MEC&F Expert Engineers : THE SUBHUMAN DANISH: For the third time this year, 40 pilot whales have been viciously slaughtered in the Danish Faroe Islands.

Saturday, August 27, 2016

THE SUBHUMAN DANISH: For the third time this year, 40 pilot whales have been viciously slaughtered in the Danish Faroe Islands.


 


Third Pilot Whale Grind in the Faroe Islands


  By MarEx 2016-08-27 04:05:43

For the third time this year, pilot whales have been killed in the Danish Faroe Islands. The grind began at 7am on Friday when a pod of 40 pilot whales was reported to local authorities off Skálatoftir, on the island of Borðoy. The pod was then driven by 12 Faroese boats to Hvannasund for slaughter.

Although most of the pod was able to escape, Faroese media has confirmed nine whales were killed. They were forced to beach and had blunt hooks beaten into their blowholes to drag them onto the sand where locals cut their spinal cord resulting in a stressful and drawn-out death, reports Sea Shepherd.

“Though the hunters claim the kill is quick, the drive hunt can take hours to complete. This is an extremely long and stressful process for the whales, who are then led to slaughter.” said Operation Bloody Fjords campaign leader, Geert Vons.



A total of 28 Sea Shepherd volunteers were arrested during the 2014 and 2015 Pilot Whale Defense Campaigns in the Faroe Islands. Many of those were subsequently deported.

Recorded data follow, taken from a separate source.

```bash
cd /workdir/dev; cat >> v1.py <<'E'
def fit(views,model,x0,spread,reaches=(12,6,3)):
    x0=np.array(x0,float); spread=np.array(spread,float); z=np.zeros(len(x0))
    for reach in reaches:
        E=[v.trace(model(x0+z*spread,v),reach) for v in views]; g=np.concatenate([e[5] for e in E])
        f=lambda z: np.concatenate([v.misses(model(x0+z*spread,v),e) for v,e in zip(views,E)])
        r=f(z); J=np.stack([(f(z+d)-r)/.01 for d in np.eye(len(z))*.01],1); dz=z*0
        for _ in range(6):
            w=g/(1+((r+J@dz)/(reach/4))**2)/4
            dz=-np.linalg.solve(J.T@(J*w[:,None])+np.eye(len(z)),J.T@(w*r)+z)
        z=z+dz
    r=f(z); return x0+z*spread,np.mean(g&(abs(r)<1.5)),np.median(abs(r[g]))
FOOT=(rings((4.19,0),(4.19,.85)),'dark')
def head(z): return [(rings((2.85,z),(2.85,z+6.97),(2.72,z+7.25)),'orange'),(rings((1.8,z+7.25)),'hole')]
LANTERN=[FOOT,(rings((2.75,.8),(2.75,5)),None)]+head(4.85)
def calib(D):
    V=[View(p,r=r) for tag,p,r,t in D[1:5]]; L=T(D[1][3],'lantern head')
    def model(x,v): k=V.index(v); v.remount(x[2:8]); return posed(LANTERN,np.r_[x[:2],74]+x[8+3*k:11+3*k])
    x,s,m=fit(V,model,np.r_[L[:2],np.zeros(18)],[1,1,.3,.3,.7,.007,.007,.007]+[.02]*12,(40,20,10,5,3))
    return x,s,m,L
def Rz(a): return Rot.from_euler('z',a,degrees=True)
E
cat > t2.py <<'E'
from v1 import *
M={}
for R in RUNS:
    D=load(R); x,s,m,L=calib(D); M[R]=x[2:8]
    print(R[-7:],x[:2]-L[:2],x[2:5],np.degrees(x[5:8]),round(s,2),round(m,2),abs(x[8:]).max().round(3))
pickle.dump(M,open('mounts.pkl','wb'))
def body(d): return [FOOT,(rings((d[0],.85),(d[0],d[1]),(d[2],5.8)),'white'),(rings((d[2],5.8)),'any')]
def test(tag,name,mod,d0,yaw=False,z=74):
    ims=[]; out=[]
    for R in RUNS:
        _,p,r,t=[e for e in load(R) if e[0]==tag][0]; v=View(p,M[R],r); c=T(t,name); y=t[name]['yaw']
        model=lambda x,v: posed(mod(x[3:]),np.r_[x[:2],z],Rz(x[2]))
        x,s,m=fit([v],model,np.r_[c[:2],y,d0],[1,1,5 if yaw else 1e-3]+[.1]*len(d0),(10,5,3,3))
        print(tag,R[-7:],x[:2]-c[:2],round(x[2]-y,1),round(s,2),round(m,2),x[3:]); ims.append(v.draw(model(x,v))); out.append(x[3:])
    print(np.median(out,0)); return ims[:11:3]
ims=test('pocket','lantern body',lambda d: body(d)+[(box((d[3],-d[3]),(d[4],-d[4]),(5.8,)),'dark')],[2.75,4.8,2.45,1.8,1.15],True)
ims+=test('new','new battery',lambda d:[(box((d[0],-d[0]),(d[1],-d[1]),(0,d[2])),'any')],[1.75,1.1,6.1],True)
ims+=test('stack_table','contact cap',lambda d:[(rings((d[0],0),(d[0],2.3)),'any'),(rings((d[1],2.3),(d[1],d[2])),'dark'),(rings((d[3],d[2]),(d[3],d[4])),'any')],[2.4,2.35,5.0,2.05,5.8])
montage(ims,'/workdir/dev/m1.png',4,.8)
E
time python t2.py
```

During the same period, Faroese and Danish authorities confiscated a total of four Sea Shepherd small boats used to defend pilot whales, and arrested Sea Shepherd Captain Jessie Treverton on charges of ‘harassing’ dolphins by guiding them away from a killing beach.

Earlier this month, Treverton evaded border security and returned to the Faroe Islands to demand her day in court and the return of her vessel MV Spitfire.

Sea Shepherd has led the opposition to the grind since 1983.



Whaling has been practiced in the Faroe Islands since about the time of the first Norse settlements on the islands in around the 10th century. It is regulated by the Faroese authorities. Around 800 long-finned pilot whales and some Atlantic white-sided dolphins are killed annually.

The hunts are non-commercial and are organized on a community level. Anyone can participate, but special training is necessary to kill the whale with the spinal lance.

The hunters first surround the pilot whales with a wide semicircle of boats. The boats then drive the pilot whales into a bay or to the bottom of a fjord. Not all bays are certified, and the slaughter will only take place on a certified beach.

Many Faroese consider the hunt an important part of their food culture and history.